When the sun shines brightly they get to work, and the gas they produce then makes aerosols that seed clouds which reflect sunlight and damp down the planetary temperatures again.

And according to a new study in the journal Nature Microbiology the climate-manipulating microbes are among the simplest life forms of all: the order Pelagibacterales has one of the smallest genomes of all living creatures.

Climate regulation

The knowledge that microbes make molecules of importance to all other living things is not new. That microbes may manipulate the climate and keep temperatures within a comfortable band of highs and lows is a pillar of the Gaia hypothesis, framed decades ago by James Lovelock, who was also one of the first scientists to propose the role of dimethyl sulphide in climate management. 

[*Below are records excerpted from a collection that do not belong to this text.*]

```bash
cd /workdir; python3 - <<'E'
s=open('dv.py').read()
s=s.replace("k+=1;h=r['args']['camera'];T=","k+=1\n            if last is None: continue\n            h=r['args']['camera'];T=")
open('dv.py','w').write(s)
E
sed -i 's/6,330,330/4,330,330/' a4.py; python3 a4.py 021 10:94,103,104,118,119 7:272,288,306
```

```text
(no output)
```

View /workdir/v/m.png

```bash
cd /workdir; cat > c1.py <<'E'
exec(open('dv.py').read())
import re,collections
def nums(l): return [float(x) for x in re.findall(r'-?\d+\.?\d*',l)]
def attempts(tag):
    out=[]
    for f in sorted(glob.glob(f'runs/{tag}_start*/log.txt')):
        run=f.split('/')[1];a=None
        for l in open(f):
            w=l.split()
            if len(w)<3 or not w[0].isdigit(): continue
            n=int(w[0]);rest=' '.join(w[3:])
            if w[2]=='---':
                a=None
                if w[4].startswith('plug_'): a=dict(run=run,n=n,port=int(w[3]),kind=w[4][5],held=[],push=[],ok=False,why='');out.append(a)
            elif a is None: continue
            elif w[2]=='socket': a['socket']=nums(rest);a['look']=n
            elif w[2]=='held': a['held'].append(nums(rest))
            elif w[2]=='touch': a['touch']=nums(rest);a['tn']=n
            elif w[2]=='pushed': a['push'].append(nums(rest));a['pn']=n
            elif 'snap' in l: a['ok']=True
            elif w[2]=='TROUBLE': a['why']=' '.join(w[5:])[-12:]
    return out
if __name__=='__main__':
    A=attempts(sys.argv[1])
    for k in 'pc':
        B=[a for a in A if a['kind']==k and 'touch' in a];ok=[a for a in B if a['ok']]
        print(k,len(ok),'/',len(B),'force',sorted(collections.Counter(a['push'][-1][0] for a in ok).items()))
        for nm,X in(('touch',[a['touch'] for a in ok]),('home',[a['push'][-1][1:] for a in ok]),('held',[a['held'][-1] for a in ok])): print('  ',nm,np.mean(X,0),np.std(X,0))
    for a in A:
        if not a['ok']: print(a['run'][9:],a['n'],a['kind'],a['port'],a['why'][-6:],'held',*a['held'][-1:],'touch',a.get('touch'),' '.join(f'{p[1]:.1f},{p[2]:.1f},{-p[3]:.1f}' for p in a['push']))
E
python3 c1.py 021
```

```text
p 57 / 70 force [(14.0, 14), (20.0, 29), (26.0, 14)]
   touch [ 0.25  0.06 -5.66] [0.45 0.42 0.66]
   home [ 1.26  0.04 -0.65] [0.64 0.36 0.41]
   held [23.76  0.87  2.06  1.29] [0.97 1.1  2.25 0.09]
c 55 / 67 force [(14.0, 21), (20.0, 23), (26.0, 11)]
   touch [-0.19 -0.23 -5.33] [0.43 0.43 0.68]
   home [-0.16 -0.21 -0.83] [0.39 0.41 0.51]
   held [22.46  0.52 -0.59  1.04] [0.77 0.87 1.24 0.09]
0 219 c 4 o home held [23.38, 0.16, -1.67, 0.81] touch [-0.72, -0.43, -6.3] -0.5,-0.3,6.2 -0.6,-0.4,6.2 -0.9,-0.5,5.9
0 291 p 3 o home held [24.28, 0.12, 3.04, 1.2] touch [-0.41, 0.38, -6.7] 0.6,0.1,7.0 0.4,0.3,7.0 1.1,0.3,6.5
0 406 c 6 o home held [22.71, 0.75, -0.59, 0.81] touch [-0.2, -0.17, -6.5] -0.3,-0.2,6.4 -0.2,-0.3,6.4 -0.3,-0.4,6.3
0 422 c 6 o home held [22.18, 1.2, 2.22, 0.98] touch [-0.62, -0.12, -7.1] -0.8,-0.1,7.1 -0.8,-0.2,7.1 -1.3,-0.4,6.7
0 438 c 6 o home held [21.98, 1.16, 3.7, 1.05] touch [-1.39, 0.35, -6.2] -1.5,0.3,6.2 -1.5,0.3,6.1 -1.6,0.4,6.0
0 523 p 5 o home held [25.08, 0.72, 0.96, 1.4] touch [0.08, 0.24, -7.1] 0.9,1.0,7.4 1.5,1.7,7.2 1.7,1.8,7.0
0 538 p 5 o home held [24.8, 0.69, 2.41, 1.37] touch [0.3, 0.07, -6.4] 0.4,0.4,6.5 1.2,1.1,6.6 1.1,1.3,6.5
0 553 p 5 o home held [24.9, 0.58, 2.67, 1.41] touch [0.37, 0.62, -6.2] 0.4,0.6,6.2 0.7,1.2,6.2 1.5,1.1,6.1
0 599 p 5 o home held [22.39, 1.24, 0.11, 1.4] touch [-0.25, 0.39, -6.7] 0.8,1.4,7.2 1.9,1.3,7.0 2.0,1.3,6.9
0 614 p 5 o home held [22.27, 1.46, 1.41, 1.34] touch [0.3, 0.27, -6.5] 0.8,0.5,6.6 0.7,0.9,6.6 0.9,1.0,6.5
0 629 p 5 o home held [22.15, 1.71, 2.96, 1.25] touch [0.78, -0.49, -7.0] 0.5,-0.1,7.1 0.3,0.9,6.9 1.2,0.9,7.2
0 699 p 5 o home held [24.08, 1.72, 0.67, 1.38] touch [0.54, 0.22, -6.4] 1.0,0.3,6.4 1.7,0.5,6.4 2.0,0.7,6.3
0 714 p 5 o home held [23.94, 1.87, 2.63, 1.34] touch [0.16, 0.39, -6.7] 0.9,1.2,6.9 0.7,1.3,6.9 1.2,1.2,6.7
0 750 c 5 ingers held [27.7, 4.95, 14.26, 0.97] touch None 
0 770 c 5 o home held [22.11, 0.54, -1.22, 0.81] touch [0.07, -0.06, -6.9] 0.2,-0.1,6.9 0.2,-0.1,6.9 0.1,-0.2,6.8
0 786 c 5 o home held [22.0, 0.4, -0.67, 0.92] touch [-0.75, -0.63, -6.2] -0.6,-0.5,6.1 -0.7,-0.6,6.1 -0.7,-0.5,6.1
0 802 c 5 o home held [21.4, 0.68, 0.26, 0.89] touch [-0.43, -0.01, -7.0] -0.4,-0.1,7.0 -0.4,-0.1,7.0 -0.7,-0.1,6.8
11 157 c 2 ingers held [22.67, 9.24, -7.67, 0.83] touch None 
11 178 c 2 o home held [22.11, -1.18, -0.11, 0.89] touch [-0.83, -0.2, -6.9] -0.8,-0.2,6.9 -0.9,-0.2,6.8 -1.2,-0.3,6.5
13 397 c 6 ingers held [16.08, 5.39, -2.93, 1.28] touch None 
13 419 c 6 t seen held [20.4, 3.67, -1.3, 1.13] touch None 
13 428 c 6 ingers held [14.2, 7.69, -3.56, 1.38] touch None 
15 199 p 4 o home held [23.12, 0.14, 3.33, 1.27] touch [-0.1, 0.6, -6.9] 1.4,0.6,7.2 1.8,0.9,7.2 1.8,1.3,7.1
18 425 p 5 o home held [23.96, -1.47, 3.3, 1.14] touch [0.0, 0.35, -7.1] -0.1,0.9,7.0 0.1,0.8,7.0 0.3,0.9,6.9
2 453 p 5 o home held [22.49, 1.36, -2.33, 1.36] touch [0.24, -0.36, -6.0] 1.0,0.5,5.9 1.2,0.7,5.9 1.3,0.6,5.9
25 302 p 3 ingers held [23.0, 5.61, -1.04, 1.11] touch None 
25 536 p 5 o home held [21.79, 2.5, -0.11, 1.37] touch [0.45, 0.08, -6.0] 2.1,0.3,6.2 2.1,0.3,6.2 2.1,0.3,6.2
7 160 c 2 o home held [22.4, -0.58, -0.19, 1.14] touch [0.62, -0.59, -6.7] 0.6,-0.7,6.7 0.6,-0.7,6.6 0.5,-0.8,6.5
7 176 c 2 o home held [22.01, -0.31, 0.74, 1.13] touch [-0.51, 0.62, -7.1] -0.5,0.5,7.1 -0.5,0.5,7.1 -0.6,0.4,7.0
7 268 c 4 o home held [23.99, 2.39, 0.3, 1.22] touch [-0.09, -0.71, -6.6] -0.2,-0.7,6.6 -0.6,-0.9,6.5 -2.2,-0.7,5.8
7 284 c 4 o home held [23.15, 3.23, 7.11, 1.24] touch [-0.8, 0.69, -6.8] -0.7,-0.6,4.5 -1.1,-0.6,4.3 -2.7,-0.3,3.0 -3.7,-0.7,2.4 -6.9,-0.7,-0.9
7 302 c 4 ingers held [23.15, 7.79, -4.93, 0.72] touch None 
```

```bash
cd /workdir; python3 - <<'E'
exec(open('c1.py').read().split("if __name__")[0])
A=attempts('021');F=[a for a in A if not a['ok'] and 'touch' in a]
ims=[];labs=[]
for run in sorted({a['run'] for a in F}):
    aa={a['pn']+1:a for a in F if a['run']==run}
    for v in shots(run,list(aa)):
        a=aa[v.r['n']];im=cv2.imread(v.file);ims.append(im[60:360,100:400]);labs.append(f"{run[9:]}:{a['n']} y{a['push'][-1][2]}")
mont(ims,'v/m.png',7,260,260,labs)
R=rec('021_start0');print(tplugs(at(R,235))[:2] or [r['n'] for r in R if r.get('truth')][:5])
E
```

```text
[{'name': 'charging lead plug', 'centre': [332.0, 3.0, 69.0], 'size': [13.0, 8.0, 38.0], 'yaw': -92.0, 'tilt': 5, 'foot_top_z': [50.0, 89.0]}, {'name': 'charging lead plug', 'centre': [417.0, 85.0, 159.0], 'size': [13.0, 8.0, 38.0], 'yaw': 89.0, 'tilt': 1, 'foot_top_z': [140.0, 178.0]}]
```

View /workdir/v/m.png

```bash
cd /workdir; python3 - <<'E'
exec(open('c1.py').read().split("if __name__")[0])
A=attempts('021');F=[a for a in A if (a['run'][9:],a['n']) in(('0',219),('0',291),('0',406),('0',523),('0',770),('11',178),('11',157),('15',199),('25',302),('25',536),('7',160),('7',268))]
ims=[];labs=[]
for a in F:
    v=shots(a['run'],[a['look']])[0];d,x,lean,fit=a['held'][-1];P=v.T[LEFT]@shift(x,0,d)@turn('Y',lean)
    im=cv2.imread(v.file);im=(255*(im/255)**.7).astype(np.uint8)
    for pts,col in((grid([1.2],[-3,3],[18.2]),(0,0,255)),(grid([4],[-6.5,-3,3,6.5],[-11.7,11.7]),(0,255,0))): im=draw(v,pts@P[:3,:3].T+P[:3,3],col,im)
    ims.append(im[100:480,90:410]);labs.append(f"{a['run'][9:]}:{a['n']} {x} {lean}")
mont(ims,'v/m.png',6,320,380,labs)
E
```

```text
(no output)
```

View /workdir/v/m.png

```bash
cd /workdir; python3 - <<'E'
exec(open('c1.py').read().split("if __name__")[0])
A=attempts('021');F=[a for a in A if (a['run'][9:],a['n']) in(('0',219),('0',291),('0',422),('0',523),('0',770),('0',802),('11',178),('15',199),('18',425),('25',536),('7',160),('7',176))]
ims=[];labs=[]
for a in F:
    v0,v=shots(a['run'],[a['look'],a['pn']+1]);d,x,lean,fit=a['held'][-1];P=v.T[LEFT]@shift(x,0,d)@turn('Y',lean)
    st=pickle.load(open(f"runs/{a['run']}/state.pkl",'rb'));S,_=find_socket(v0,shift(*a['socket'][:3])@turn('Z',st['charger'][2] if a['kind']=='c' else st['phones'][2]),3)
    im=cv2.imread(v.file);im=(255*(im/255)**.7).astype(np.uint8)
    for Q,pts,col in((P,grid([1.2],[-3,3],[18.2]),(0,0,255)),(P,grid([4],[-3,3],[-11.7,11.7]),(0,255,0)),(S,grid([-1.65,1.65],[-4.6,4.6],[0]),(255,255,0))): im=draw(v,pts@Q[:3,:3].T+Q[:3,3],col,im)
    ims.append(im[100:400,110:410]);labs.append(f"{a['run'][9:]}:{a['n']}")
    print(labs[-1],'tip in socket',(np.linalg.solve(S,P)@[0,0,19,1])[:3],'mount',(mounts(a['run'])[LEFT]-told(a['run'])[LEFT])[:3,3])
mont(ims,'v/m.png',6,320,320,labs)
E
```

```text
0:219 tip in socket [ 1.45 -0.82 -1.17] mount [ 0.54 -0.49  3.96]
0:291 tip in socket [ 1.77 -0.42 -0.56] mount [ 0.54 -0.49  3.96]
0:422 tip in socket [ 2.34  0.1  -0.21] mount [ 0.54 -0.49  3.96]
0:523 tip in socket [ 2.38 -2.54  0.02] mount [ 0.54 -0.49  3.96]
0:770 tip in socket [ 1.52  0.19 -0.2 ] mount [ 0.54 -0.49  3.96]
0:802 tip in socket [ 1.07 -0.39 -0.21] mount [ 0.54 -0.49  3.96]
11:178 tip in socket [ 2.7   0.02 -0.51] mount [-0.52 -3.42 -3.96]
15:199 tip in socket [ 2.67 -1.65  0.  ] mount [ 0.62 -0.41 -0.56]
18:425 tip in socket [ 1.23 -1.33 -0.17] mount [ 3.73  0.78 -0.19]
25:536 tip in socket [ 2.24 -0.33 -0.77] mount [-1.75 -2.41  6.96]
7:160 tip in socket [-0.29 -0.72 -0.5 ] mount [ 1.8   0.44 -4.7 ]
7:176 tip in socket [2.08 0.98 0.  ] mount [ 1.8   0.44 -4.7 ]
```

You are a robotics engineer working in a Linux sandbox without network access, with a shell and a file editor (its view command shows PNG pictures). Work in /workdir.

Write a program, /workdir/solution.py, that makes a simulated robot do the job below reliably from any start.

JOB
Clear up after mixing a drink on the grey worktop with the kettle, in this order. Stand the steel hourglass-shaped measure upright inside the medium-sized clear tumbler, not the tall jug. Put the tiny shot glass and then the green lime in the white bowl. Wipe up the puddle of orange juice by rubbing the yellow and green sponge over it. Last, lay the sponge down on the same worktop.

It remains a hypothesis. But what the research team led by Steve Giovannoni, a microbiologist at Oregon State University in the US, and others has established is the evolutionary box of tricks that makes planetary chemistry on such a prodigious scale possible.

Marine phytoplankton make a compound called dimethyl-sulfoproprionate or DMSP. They make it on a massive scale: an estimated 10 billion metric tons of the stuff each year.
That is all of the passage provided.